Yule Love It: Desk Set (1957)

If you don't already have Desk Set marked off your list of Christmas movies that you have seen and enjoyed then, take a cue from me, change that now. Admittedly, it's easy to look at it as nothing more than another excellent pairing of the wonderful Katharine Hepburn and Spencer Tracy but all of the festive trimmings are on display, and the script includes both some fun references to common Christmas trivia questions and also some main gifts that prove to be very relevant to the plot.

Hepburn plays Bunny Watson, the head of a reference section in a television network building. She answers calls, as do her staff, and prides herself on the wealth of knowledge that they can get a hold of, often due to the fact that they have a head start with their experience and particular skills. Tracy plays Richard Sumner, a man who has been called in to get the measure of the place and install a computer. All of the women working in the department immediately start worrying about their jobs, yet Hepburn and Tracy start to enjoy each other's company, despite seeming to view the main job being evaluated from very different angles. Hepburn also has a boyfriend (Mike, played by Gig Young) who seems to have taken her a bit for granted for too long, but maybe he needs to make more of an effort now that someone else may be taking an interest in her wonderfulness (and was Hepburn anything less than utterly wonderful? I don't think so).

Written by the husband and wife team of Henry and Phoebe Ephron (yes, they also had children, including one named Nora, something I may mention every time I reference their work, apologies), Desk Set is a delight from start to finish. The opening scenes have Tracy being amusingly eccentric as he sizes up the building and workspace, introduces the female characters who make up the reference section, and then quickly set him up as being rather at odds with Hepburn, and everything moves on from there in a set of great exchanges and set-pieces (with highlights including Tracy and Hepburn having a dinner together that is interrupted by Mike, an exuberant Christmas party, and an inevitable finale that tests the computer against humans). It may be based on a play, written by William Marchant, but the fact that it feels just set-bound doesn't really matter when the dialogue and performances are as good as they are.

Director Walter Lang may not equal his personal best work here (and The King & I is a tough one to top) but he doesn't get in the way of that chemistry that made pretty much every Hepburn/Tracy movie so much fun to watch. Things are kept simple, so simple that I am surprised it runs for just over 100 minutes, and that was obviously the best choice for the material.

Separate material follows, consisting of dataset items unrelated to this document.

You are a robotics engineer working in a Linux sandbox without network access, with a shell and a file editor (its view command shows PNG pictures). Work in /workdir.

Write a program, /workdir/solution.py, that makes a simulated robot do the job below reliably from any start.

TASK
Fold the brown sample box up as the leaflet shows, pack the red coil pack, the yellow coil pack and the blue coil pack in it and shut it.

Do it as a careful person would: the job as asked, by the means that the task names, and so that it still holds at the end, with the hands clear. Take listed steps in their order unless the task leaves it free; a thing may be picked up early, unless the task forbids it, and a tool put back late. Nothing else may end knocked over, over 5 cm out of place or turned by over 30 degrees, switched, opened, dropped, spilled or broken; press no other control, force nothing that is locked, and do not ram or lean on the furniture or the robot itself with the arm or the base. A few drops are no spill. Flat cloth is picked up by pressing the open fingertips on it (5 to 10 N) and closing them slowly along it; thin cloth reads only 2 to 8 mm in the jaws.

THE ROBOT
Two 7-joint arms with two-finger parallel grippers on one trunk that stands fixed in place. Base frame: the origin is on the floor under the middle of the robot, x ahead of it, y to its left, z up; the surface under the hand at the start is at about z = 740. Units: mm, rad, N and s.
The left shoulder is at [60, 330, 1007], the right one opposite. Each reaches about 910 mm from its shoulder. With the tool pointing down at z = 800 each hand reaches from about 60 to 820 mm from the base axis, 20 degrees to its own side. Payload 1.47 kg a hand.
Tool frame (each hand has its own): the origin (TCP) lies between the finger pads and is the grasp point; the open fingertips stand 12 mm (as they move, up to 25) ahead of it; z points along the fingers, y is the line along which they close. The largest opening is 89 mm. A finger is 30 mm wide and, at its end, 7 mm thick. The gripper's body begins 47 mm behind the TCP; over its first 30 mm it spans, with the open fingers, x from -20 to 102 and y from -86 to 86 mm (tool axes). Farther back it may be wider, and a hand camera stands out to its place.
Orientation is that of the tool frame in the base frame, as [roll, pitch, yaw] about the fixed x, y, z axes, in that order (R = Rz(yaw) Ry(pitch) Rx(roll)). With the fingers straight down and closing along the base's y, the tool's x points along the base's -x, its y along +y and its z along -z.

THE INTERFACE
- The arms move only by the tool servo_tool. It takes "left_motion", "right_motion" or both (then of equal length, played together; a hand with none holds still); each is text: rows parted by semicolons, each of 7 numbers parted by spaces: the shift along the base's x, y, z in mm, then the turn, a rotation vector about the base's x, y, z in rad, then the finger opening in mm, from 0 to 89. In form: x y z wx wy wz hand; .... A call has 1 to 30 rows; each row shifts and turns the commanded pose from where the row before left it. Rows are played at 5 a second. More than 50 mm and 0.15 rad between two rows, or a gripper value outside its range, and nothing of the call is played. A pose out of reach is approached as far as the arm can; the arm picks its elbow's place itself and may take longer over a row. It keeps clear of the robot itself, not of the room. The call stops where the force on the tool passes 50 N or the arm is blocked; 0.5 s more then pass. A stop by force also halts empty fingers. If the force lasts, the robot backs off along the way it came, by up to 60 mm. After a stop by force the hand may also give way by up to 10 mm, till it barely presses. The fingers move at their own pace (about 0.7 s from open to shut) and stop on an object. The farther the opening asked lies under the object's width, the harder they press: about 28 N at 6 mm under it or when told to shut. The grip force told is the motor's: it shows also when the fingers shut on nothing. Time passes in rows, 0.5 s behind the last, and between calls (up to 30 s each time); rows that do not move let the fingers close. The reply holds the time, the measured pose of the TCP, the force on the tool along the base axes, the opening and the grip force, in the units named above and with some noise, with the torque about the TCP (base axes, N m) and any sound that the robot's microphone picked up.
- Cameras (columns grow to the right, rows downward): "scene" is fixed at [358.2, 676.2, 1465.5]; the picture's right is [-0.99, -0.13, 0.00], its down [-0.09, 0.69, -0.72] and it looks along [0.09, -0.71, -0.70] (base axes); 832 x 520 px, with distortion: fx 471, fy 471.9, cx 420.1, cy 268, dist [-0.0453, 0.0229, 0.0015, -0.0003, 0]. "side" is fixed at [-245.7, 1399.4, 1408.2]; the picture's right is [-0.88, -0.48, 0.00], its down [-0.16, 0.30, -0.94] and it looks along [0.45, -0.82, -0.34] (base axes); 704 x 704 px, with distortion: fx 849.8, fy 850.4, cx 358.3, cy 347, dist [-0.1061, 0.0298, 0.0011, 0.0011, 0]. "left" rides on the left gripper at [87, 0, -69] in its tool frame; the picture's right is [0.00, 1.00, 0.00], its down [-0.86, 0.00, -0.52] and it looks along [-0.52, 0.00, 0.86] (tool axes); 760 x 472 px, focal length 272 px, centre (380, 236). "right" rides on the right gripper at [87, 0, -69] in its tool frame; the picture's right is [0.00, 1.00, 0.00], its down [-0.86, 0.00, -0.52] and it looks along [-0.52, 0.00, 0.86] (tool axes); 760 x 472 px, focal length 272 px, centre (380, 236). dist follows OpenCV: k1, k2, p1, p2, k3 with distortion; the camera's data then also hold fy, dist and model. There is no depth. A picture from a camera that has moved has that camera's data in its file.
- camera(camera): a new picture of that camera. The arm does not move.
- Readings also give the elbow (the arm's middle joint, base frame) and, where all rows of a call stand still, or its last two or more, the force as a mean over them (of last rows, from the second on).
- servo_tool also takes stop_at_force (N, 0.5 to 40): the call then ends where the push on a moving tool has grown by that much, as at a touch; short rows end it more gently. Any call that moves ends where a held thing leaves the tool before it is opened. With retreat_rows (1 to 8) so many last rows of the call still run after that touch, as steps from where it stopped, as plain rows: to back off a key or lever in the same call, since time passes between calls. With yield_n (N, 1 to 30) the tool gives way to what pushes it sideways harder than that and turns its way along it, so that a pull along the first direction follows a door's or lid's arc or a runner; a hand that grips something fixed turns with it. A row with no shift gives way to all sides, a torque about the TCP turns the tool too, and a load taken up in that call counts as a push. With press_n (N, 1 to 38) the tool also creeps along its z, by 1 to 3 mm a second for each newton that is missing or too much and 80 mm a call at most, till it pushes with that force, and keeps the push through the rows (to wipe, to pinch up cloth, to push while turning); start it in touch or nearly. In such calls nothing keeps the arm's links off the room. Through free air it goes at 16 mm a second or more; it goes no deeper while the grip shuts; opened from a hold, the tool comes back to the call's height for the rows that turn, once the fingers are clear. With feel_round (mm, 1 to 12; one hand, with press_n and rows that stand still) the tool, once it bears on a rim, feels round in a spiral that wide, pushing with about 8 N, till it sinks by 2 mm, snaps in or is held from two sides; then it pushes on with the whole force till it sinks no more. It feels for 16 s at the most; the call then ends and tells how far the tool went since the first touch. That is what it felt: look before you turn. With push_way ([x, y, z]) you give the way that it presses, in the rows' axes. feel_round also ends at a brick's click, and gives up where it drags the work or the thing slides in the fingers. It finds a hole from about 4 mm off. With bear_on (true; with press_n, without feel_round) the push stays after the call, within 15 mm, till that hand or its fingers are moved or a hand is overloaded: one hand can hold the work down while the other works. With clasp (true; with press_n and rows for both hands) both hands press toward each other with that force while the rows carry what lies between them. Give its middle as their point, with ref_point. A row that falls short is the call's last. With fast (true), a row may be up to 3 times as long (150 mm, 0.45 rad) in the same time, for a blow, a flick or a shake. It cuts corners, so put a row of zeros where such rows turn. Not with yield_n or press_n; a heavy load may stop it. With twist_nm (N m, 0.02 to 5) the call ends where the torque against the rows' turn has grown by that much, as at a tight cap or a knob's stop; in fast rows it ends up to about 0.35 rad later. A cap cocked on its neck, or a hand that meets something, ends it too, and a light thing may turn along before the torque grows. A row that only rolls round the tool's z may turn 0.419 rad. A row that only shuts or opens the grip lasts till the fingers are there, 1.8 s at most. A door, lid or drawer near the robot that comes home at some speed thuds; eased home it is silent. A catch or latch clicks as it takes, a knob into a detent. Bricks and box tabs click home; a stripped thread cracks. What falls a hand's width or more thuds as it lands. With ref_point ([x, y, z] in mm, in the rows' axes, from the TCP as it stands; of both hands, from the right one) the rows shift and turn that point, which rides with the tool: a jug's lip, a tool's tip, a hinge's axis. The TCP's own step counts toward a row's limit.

All of the cast do well, although it's easy to overlook them when being kept so mesmerised by the star central pairing (who are, it goes without saying, on great form). Young has the unsympathetic role of the unappreciative boyfriend, and he's perfectly misguided and cocky in his role, while Joan Blondell is also highly entertaining as the main staff member, Peg, who you feel could easily run the department during any times Hepburn has to be absent. Dina Merrill and Sue Randall are the other ladies who may soon find themselves out of work, and Neva Patterson does some great work in her small role as the woman coming in to give the computer a test run once it is in place.

Full of laughs, and with many moments that arguably resonate today even more than they did back in 1957, Desk Set is a sweet and sharp near-classic that should please fans of the leads.


You can buy a set for yourself here.
Americans can buy it here.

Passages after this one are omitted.